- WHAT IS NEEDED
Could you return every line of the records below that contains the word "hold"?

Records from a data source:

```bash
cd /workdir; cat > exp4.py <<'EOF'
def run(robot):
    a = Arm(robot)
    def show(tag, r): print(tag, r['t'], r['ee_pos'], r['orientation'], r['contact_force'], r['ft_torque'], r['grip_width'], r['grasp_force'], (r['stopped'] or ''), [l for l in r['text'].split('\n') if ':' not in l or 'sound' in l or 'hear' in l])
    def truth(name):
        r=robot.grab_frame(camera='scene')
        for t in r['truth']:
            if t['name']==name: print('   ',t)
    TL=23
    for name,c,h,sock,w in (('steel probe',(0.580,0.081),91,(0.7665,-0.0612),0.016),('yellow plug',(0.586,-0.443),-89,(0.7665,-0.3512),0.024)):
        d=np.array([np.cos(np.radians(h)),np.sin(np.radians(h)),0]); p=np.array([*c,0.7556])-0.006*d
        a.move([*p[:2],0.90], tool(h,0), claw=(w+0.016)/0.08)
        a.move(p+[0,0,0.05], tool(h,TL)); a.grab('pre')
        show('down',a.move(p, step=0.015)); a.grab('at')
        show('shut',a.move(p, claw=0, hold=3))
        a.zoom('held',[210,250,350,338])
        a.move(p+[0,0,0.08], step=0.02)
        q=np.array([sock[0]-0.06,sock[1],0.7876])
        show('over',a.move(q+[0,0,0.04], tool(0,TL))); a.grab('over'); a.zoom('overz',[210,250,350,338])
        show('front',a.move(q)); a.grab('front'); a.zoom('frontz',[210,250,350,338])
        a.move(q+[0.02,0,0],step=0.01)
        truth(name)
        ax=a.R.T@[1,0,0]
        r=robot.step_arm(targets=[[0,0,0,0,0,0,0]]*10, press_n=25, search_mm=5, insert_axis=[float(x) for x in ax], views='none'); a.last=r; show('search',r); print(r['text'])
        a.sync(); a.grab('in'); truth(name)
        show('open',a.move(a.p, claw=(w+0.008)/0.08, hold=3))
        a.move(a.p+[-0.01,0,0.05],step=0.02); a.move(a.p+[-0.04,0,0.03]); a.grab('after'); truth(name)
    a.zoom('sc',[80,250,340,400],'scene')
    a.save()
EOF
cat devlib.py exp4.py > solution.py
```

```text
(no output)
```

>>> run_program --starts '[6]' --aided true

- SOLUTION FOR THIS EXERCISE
        show('shut',a.move(p, claw=0, hold=3))
        show('open',a.move(a.p, claw=(w+0.008)/0.08, hold=3))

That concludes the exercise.